Ela não é a "mulher maravilha", mas pode ser considerada uma heroína. Afinal, possui braços de aço, capazes de levantar muito mais de 100 quilos. A para-atleta Marcia Menezes, que sempre foi motivo de orgulho e exemplo de superação para Londrina, competirá na categoria até 86 kg nos Jogos Paralímpicos do Rio, onde espera estar com as cores verde e amarelo no ponto mais alto do pódio.
Marcia teve poliomielite ainda na infância, quando perdeu os movimentos da perna direita e encontrou no esporte uma forma de superar os limites físicos. Atleta de halterofilismo há quase uma década, a londrinense de 47 anos ajusta os detalhes nos treinamentos para garantir a medalha dourada. "Força, treinos diários e foco total. São treinos de segunda à sexta-feira, das 9 horas ao meio-dia. Alternando treinos técnicos e acessórios", lembra a halterofilista durante o intervalo da preparação.

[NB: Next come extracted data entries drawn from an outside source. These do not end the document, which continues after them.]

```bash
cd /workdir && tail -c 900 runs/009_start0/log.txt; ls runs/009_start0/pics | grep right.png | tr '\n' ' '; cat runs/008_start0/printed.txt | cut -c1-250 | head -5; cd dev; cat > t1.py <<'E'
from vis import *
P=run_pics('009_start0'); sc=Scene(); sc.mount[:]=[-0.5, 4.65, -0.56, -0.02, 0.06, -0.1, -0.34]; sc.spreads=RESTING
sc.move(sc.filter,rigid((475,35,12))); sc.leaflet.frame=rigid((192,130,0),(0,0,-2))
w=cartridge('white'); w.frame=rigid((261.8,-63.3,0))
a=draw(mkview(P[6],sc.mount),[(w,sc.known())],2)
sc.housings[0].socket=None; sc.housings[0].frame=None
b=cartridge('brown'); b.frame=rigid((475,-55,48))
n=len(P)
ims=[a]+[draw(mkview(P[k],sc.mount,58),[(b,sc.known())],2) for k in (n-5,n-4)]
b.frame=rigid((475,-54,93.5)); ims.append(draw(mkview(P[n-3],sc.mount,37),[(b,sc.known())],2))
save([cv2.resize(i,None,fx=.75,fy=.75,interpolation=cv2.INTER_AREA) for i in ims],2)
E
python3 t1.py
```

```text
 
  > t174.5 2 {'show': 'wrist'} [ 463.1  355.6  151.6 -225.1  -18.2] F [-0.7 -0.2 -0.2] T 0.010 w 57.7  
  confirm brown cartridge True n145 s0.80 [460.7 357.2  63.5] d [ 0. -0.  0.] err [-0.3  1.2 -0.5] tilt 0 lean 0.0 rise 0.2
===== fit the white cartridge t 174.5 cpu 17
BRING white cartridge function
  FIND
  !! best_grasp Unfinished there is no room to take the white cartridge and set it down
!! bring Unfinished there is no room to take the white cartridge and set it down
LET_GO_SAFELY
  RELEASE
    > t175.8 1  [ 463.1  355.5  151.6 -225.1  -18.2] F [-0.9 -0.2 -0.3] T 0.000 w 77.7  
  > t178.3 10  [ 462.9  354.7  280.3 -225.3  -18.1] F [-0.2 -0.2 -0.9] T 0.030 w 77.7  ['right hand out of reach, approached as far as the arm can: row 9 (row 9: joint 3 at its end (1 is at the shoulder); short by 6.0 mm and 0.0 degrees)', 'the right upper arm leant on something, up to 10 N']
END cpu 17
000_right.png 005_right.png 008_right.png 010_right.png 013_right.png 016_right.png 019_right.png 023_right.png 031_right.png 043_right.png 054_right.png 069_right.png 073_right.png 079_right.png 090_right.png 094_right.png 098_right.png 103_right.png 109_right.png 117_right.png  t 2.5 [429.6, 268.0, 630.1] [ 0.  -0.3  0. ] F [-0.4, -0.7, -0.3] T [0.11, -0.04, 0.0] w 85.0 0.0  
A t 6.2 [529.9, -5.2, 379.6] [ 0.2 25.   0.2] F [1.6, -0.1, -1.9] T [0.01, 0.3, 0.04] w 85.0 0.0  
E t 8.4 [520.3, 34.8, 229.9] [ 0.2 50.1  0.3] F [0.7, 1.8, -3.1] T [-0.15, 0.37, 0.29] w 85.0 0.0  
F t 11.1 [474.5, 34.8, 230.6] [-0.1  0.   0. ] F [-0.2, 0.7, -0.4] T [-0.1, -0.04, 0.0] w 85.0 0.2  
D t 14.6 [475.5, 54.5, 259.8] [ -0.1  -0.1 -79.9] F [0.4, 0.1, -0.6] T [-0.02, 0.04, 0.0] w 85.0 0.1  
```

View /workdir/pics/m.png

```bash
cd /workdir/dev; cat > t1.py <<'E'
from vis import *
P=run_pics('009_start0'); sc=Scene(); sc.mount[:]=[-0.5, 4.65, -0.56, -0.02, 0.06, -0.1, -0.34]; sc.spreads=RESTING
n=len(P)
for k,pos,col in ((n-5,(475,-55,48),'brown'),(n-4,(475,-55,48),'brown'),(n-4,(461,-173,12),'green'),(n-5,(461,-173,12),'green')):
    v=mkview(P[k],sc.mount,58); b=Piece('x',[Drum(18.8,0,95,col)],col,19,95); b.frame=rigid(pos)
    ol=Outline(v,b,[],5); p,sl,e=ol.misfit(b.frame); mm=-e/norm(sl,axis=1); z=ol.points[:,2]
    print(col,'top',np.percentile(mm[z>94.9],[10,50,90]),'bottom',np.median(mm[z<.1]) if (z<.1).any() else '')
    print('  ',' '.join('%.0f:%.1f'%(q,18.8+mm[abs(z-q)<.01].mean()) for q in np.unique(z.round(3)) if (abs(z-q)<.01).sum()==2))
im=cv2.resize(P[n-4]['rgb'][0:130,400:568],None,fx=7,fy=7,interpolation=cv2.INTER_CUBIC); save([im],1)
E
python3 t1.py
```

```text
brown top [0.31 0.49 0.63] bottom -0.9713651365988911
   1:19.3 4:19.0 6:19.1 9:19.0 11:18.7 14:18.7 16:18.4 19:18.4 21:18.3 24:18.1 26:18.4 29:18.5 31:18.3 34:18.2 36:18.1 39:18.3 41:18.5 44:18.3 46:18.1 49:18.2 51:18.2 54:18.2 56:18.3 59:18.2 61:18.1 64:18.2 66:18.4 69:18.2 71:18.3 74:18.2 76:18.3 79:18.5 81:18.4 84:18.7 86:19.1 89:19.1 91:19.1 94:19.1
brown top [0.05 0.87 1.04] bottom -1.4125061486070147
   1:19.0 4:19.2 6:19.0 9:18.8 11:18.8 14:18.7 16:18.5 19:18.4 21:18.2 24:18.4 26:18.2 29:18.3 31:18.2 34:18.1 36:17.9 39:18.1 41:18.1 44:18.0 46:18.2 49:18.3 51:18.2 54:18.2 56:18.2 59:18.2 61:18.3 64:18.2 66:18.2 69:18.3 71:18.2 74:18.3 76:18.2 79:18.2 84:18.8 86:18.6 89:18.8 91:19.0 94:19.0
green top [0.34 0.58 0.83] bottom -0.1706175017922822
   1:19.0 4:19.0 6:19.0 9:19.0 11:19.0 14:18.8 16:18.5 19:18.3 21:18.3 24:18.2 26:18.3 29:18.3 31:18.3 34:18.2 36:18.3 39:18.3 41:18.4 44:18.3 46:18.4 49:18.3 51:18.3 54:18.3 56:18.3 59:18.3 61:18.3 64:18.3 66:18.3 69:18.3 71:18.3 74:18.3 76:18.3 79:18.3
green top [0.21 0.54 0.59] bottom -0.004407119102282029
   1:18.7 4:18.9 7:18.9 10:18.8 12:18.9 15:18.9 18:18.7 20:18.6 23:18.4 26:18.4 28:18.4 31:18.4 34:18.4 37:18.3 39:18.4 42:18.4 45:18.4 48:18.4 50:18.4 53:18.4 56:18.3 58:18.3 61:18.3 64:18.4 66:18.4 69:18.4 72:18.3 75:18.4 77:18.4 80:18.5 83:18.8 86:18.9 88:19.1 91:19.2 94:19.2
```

A oportunidade de participar da maior celebração dos esportes surgiu após Marcia levantar 116 kg, índice que garantiu a vaga para o Rio. "Optamos pela categoria 86 kg. Também tinha índice para disputar a categoria até 79 kg, mas na 86 kg a chance de brigar pelo pódio é maior. Existe toda uma estratégia feita pelo meu técnico (Valdecir Lopes) e estou treinando muito para brigar pelo pódio."
Desde 2014, Marcia integra a Seleção Brasileira de Halterofilismo. Os treinamentos ocorrem em Itu (SP), no Centro Brasileiro de Referência da modalidade. O convite chegou após ela conquistar o bronze no Campeonato Aberto da Hungria e no Mundial de Dubai, em 2014. A londrinense foi a primeira medalhista brasileira na competição.

DEDICAÇÃO

Esta não será a primeira Paralimpíadas que ela participa. Há quatro anos, representou o Brasil em Londres. "A primeira participação foi um sonho, a segunda já tem um gosto de realidade. Foco no objetivo", explicou a halterofilista. "Todas as competições são importantes e nessa vou ficar mais concentrada do que nas outras, pois tenho uma missão a cumprir", afirma Marcia. Já sobre a possibilidade de trazer uma medalha para Londrina, ela garante dedicação total. "O que posso prometer é que vou brigar e lutar muito pelo pódio", responde.
Marcia menciona também os países mais fortes, a serem superados na competição. "Nigéria, Egito e China são os países mais fortes na minha categoria. Mas quando estou competindo, vejo a barra (de peso) como a minha maior adversária. Coloco toda a raiva para não permitir que ela me vença", destaca.
Além de brilhar em eventos no Brasil, a para-atleta possui currículo internacional vitorioso. Ela foi quinto lugar no Parapan de Guadalajara (México), em 2011, sexto nas Paralímpiadas de Londres (Inglaterra), em 2012, bronze no Mundial de Dubai, em 2014. Marcia foi recordista brasileira e das Américas, após levantar 116 kg na barra em 2014.